Structural integrity analysis of pipelines with interacting corrosion defects by multiphysics modeling

Abstract

Abstract To assess the structural integrity of pipelines with corrosion defects for transportation of petroleum, several methods can be applied. The Semi-Empirical Analytical Methods, although usually providing very conservative results, which results in premature shutdown of the lines, are still widely used as they generate quickly reliable results. The Finite Element Method (FEM) represents an alternative and has generated results with excellent accuracy when compared to results of experimental tests.
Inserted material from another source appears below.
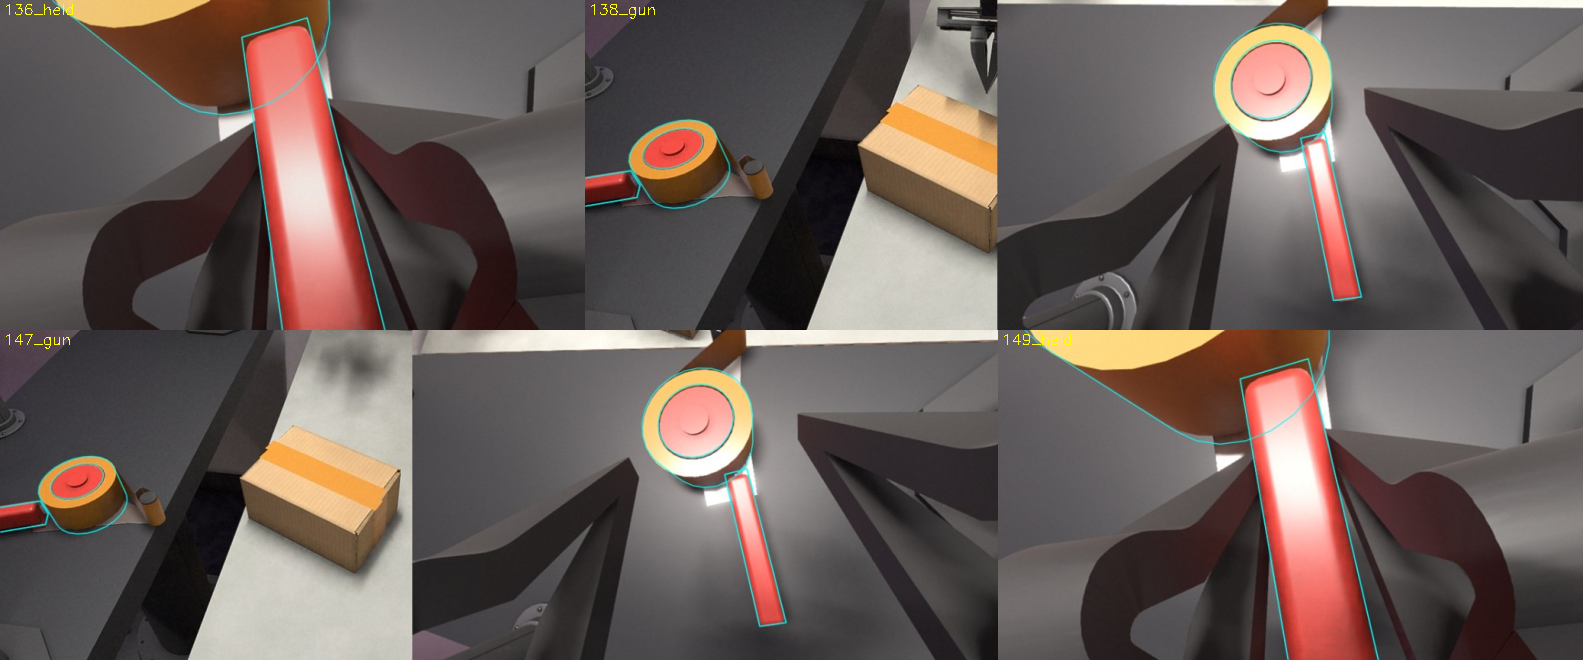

Moreover, in the assessment of pipes transporting high temperature fluids under pressure, it becomes increasingly necessary to take into account the coupled thermo-mechanical phenomena. Therefore, this work aims to study the integrity of pipes with interacting corrosion defects under combined load composed by internal pressure and thermal loads using the FEM to show the importance of considering the thermal effects when evaluating the integrity of corroded pipes. At the end of the analyses, it was found that thermal loads can significantly reduce the failure pressure of corroded pipelines, with a percentage losses of up to 8.86% when a temperature of 125 °C is applied. Finally it was shown that the consideration of these loads greatly influences the structural integrity of corroded pipes, particularly for those with long total length and/or deep corrosion defects.